Alan dug into the bag for pieces he hadn’t yet seen. A dozen sheets of manuscript paper, a few of plain paper, and a half-height piece of light
card stock with a short musical passage, just a single theme.
“These’ll do for tonight. About ten tomorrow, okay, Mickey?”
“I’ll be waiting. Hey, take care, pal, okay?”
***
Alan and Tom perched side by side on the edge of the bed, each holding a piece of music, running fingers across the lines of notes, every now and again humming a passage.
“Best I can tell, this is Joplin,” Tom muttered. “I mean, this piece…‘A Bouquet of Daisies’? Look here.” The boy hummed a passage. “Isn’t there something awfully like that in ‘Heliotrope Bouquet’? Maybe he was writing them at the same time.”
“Could be, but probably not. Remember, the first two themes in ‘Heliotrope’ came from Louis Chauvin, and they’re not in ‘Daisies’ at all. I’d say it’s more likely Joplin was experimenting with the themes he wrote. Look at this chord progression. That’s something he never did as early as ‘Heliotrope Bouquet’.” Alan stretched, felt his shoulders pop. “If everything we’ve seen so far is typical, most of what’s in that duffel is middle or late Joplin, things he wrote in St. Louis or New York. But look at this.” He held up the piece of card stock. “Definitely early Joplin. He must have written it sitting at a table at the Maple Leaf Club, just a few blocks down the way from where we’re sitting right now.”
Tom looked puzzled. “How can you be so sure?”

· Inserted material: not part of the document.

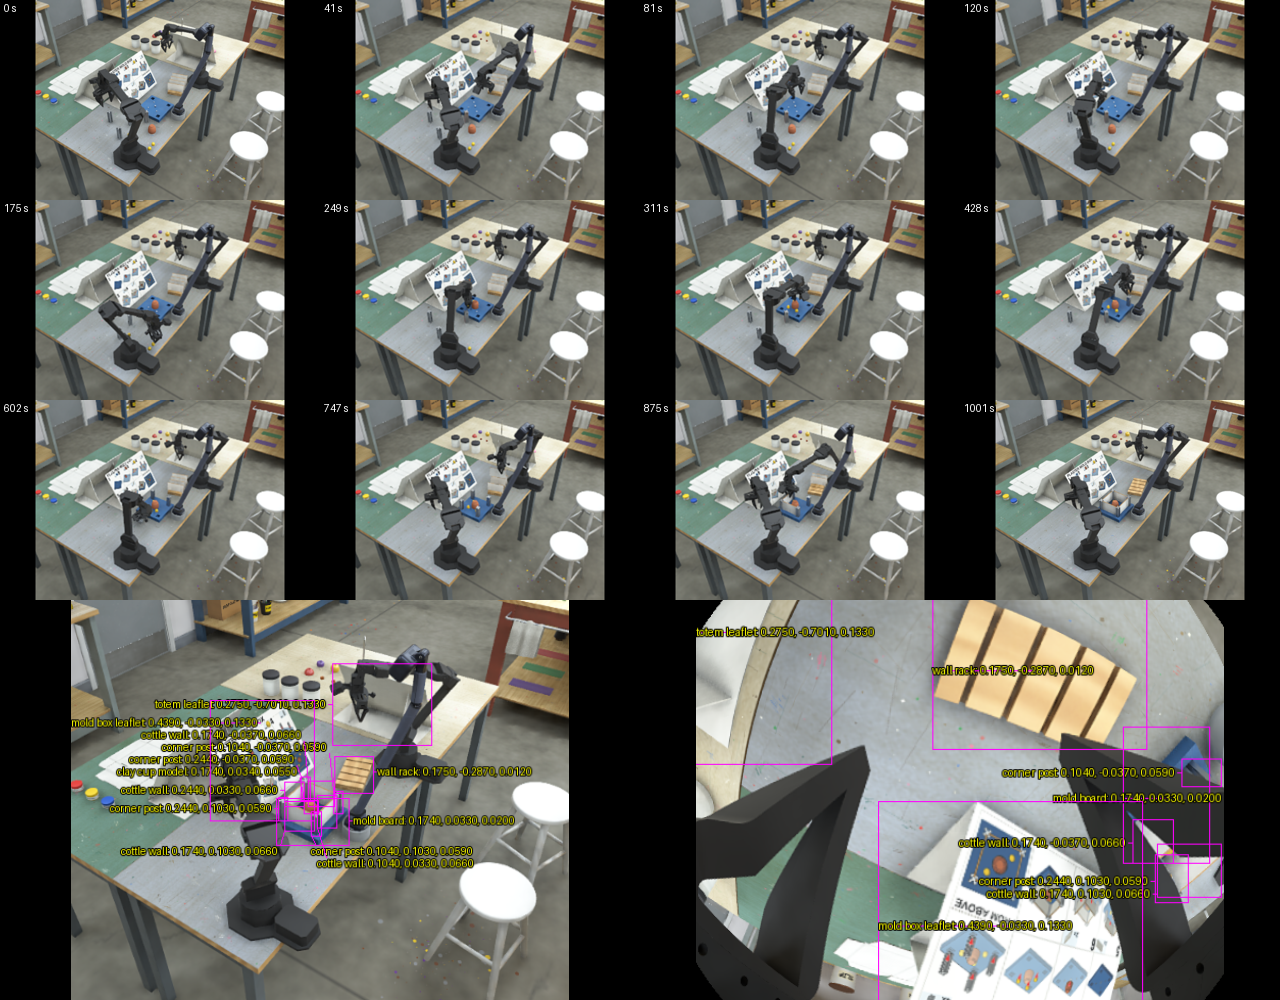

Alan chuckled and flipped the card over and held it out. The card was printed with a few lines of text:
The Maple Leaf Club
W.J. Williams, Prop.
121 East Main Street
Sedalia, Missouri
The management of this club would be pleased to extend their hospitality to you and anyone you may wish to bring to an evening of music.
Friday, September 1st, 1899.
Scott Joplin, entertainer.
Present at door. Admission 20c.
Alan tapped the date. “I cheated.” His eyes drifted to the wall and slid out of focus. “Can you imagine,” he said slowly, “Joplin picking up a discarded invitation and writing out a theme that had been bouncing around in his head all evening?” He blinked a couple of times, dragging his attention out of 1899 and back to 2015.